Although the ecosystem is rebounding, the Forest Service will keep monitoring the region even after active recovery efforts end later this year. Perhaps the biggest, immediate threat to the ecosystem’s recovery is illegal off-road vehicle use that triggers new erosional paths in recovering areas, according to Gulley. Hikers also sometimes go off-trail, furthering the same problem, Palermo said.

“That causes a lot of erosion to those areas,” she said.

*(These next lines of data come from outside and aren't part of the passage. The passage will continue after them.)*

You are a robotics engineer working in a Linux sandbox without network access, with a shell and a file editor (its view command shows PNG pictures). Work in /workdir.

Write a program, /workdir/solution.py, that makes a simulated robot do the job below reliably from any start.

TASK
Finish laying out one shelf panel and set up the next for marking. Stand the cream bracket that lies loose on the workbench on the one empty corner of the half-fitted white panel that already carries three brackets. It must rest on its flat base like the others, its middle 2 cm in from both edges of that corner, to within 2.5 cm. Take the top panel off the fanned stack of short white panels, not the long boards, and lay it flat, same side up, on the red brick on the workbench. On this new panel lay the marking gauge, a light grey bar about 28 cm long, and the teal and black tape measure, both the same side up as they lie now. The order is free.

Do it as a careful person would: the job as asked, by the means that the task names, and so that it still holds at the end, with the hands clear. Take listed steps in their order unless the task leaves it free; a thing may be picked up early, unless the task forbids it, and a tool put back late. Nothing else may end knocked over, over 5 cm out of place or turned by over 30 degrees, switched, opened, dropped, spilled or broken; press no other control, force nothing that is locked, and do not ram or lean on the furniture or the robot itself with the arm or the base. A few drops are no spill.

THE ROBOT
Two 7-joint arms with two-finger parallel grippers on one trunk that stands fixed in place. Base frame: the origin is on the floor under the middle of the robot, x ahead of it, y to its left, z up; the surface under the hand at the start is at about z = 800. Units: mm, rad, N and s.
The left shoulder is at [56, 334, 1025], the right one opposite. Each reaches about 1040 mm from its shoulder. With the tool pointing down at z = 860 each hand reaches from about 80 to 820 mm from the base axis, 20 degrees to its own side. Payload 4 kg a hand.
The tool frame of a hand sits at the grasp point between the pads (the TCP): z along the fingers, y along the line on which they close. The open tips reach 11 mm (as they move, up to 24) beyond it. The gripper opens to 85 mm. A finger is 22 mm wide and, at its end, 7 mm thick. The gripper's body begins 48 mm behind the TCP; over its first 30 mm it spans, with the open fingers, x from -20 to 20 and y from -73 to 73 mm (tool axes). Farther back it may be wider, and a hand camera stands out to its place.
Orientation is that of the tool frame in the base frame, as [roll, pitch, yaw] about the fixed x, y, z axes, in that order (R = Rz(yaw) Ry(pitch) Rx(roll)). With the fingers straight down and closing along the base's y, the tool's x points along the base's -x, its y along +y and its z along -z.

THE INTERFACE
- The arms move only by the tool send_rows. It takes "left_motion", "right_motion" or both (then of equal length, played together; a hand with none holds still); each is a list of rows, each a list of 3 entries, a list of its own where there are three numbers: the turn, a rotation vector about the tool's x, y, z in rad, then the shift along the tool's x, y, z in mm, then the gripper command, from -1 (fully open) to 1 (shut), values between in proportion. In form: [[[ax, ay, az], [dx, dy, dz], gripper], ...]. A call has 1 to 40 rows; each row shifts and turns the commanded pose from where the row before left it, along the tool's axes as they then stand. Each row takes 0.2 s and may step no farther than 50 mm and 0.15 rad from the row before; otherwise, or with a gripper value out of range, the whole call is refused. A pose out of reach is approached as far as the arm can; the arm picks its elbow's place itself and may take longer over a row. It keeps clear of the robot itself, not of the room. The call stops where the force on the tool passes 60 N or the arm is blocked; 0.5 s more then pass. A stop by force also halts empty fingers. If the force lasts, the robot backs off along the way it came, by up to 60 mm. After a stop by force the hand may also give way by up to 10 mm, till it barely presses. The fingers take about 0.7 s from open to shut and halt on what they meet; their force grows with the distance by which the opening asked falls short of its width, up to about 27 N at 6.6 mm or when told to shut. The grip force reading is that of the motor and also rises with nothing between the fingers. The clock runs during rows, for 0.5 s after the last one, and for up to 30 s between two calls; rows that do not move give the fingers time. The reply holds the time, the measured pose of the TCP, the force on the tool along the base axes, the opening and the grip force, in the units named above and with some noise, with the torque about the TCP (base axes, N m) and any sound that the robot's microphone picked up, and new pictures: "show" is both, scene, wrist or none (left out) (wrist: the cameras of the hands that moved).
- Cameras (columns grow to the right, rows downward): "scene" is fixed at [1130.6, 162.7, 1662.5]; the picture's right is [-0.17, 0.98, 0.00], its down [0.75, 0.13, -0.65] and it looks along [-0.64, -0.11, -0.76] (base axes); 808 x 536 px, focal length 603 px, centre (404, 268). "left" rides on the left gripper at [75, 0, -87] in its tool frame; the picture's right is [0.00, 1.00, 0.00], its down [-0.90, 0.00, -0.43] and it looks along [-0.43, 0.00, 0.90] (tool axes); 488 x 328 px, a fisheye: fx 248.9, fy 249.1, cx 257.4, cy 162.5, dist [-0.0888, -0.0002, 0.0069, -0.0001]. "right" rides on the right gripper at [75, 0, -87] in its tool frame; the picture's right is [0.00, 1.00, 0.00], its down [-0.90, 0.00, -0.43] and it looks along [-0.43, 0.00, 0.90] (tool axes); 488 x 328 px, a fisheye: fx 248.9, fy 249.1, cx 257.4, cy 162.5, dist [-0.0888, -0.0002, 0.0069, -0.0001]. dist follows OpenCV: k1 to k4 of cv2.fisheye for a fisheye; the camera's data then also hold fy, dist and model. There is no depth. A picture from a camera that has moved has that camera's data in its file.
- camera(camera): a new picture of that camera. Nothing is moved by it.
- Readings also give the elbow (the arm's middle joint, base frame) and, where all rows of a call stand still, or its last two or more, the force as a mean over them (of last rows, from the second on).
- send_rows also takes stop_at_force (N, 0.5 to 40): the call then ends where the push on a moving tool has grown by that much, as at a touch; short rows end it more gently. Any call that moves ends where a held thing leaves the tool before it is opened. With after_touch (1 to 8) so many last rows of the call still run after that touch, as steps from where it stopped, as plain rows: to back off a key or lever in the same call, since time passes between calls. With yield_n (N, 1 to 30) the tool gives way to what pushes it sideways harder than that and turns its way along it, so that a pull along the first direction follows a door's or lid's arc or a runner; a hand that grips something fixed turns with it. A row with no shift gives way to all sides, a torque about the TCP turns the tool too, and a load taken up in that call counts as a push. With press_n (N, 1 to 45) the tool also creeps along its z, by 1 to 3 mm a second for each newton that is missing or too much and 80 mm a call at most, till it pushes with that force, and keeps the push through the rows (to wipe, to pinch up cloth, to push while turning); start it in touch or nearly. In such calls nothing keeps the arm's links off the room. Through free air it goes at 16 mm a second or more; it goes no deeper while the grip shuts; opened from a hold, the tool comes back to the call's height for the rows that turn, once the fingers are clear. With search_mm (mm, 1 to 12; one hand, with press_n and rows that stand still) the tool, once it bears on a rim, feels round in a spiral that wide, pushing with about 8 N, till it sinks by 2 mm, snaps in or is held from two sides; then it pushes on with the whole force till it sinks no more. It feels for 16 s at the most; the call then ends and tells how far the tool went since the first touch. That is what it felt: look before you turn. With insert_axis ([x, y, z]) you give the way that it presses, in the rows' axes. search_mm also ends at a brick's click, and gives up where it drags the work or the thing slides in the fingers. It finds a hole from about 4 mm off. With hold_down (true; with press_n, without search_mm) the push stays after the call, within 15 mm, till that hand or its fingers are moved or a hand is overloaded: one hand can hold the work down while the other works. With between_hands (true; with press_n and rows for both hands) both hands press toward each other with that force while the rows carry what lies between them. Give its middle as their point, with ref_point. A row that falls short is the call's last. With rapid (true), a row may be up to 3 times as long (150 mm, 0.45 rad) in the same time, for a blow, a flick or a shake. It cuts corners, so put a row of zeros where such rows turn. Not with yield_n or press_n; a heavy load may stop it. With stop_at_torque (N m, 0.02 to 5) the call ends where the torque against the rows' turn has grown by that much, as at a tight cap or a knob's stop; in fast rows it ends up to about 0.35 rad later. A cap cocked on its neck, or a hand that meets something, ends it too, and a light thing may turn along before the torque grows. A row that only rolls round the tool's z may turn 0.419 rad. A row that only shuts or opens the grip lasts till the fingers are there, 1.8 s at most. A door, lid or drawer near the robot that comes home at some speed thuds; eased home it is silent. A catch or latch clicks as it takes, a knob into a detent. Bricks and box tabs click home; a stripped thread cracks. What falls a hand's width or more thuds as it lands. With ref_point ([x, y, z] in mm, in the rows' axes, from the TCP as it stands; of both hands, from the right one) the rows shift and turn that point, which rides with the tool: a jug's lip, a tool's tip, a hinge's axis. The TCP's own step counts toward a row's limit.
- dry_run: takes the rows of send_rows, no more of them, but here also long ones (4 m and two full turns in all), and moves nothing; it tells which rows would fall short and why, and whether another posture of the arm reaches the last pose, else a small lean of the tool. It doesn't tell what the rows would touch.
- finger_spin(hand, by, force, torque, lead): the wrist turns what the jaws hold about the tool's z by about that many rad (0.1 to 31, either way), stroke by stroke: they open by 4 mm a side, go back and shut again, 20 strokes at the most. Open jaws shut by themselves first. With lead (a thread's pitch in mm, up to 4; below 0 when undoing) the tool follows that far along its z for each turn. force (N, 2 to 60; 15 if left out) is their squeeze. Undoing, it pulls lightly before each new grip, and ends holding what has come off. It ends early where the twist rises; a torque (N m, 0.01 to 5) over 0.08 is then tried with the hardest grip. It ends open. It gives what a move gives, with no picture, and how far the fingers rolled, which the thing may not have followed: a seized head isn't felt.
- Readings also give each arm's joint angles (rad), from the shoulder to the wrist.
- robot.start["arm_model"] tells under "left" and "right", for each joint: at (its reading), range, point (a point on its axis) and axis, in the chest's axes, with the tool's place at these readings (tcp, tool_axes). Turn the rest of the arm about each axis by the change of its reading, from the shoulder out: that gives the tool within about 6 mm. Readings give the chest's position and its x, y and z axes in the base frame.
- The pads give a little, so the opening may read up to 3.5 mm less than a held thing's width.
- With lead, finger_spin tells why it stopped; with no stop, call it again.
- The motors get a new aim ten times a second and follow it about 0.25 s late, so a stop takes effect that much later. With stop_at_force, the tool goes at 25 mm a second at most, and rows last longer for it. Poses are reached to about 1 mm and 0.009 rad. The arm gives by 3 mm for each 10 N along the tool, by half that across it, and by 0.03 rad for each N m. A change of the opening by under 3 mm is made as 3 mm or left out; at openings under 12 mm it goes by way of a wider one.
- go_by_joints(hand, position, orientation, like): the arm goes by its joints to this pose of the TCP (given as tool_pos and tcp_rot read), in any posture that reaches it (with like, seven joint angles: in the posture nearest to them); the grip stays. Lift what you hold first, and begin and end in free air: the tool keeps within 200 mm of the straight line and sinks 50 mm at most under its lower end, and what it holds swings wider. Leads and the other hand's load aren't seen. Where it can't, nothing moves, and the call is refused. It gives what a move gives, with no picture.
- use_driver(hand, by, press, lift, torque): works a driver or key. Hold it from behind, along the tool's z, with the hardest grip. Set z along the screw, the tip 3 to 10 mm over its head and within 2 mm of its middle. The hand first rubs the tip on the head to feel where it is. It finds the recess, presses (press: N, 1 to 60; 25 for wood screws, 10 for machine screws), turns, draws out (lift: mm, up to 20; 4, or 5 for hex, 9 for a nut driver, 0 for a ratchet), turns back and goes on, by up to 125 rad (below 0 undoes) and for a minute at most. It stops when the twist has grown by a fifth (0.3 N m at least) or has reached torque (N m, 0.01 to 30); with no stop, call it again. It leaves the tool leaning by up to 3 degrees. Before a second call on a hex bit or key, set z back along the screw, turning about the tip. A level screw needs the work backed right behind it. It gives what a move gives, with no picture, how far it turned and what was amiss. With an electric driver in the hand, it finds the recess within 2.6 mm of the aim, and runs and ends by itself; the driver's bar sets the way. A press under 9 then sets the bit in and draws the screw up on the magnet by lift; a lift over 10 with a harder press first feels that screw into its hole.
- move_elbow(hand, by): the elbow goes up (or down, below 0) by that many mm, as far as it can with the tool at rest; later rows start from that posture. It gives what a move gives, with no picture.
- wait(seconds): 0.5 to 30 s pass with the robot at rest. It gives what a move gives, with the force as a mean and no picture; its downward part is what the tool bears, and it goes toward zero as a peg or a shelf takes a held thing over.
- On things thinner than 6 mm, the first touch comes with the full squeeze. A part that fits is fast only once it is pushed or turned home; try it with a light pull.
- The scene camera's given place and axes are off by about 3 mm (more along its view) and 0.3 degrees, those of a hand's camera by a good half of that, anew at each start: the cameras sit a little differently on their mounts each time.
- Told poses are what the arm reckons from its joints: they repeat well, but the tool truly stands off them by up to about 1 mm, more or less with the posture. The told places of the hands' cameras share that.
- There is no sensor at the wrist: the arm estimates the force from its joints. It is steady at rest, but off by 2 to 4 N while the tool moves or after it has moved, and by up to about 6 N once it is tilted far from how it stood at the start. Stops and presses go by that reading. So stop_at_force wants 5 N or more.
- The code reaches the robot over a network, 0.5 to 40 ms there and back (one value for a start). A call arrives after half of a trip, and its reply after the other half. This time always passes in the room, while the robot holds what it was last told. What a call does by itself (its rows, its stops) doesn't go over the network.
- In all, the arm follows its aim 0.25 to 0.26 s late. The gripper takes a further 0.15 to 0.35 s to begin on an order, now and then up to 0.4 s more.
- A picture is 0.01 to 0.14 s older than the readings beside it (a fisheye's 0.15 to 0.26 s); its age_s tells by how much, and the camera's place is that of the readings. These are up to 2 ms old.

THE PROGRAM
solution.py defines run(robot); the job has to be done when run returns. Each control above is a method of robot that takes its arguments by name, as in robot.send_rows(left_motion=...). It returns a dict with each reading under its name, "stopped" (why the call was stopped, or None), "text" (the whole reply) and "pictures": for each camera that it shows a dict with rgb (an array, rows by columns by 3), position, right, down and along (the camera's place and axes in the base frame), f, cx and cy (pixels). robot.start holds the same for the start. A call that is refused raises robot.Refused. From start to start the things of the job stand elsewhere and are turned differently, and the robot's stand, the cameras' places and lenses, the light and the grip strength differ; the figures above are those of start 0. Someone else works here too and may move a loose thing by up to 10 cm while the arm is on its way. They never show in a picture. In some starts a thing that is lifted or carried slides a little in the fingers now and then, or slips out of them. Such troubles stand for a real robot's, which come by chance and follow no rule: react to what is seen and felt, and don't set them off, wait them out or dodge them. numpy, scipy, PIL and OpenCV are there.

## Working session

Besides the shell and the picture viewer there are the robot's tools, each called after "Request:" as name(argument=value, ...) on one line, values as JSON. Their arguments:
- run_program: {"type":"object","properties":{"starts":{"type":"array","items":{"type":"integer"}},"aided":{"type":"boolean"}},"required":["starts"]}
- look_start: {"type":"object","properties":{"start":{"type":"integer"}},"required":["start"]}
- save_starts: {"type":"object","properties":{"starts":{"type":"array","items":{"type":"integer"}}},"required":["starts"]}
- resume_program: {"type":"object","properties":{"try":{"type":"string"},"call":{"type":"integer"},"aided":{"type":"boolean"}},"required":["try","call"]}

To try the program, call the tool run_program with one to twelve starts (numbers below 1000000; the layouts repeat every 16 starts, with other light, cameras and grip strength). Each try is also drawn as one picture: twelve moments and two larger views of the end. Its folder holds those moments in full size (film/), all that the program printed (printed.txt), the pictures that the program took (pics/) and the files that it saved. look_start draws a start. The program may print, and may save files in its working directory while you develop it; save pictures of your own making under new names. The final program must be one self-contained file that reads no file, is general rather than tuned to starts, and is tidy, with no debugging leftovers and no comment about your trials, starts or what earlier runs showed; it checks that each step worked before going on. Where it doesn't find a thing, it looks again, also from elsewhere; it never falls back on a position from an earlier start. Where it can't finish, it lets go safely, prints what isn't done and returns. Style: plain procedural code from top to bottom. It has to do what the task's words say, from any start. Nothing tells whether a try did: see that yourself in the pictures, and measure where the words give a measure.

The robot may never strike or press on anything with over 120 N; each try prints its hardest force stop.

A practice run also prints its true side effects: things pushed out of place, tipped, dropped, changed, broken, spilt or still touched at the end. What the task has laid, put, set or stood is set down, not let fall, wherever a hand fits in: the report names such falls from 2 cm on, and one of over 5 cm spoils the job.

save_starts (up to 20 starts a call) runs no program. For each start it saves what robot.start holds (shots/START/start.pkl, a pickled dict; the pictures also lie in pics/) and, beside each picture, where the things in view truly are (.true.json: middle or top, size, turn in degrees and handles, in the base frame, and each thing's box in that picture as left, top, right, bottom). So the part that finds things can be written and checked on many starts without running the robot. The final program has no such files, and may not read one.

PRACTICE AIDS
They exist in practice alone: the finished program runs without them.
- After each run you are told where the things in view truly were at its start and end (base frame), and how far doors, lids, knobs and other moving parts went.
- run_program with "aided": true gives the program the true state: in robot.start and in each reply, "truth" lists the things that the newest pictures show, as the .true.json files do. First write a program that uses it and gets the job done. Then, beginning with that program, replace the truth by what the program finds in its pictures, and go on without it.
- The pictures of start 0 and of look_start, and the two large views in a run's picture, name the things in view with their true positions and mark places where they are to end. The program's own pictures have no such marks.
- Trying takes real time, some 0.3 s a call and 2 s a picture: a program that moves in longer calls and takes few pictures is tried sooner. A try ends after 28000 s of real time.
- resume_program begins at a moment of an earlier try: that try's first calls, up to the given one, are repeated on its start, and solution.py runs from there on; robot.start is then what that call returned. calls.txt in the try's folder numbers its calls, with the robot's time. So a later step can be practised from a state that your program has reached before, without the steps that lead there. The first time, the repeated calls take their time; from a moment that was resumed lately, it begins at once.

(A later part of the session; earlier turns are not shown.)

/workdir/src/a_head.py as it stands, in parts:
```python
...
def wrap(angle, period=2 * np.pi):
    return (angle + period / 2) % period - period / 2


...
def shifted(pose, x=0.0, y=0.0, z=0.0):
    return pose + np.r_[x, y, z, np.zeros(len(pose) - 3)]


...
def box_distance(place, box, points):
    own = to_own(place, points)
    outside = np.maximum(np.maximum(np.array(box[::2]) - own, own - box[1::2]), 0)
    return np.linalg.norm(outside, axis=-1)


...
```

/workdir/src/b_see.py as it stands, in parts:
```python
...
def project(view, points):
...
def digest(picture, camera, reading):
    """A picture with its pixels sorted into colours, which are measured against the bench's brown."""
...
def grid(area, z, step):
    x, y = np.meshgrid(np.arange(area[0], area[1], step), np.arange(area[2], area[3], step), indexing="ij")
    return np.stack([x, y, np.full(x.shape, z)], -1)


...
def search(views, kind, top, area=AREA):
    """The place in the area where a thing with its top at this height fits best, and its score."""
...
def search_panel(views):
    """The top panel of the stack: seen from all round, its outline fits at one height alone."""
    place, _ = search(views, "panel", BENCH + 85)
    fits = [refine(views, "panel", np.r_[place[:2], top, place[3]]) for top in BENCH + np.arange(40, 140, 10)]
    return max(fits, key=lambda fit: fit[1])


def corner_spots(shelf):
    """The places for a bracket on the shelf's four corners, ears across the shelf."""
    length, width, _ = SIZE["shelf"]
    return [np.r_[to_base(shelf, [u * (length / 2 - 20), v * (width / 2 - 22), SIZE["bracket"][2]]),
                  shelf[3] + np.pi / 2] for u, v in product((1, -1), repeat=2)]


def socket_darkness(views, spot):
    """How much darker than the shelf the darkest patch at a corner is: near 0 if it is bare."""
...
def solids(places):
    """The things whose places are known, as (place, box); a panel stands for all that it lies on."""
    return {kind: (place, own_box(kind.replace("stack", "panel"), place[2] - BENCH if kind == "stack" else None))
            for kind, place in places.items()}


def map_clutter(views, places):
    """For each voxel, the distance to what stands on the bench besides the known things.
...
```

Later this year, Friends of Nevada Wilderness will organize outreach programs to help hikers and other recreationists understand the importance of staying on trails and not disturbing sensitive areas, Palermo said. The Nevada Conservation Corps also hopes to create new sediment traps to help prevent further erosion, according to Gulley.

Prospective volunteers are welcome to reach out to Friends of Nevada Wilderness or the U.S. Forest Service to help with the last stretch of fire recovery efforts, including spring tree replantings and the rebuilding of the Griffith Peak Trail in the summer.

“Despite being strenuous and a bit of a time commitment, it’s really satisfying to see all of the work we get accomplished up there,” Palermo said.

While the landscape will continue to look altered for the next 100 years, those visiting Mount Charleston later this year might be pleasantly surprised to see fewer charred trees, newly replanted trees and restored wildlife habitats, Gulley said.

“A lot of early species are coming back as expected,” she added.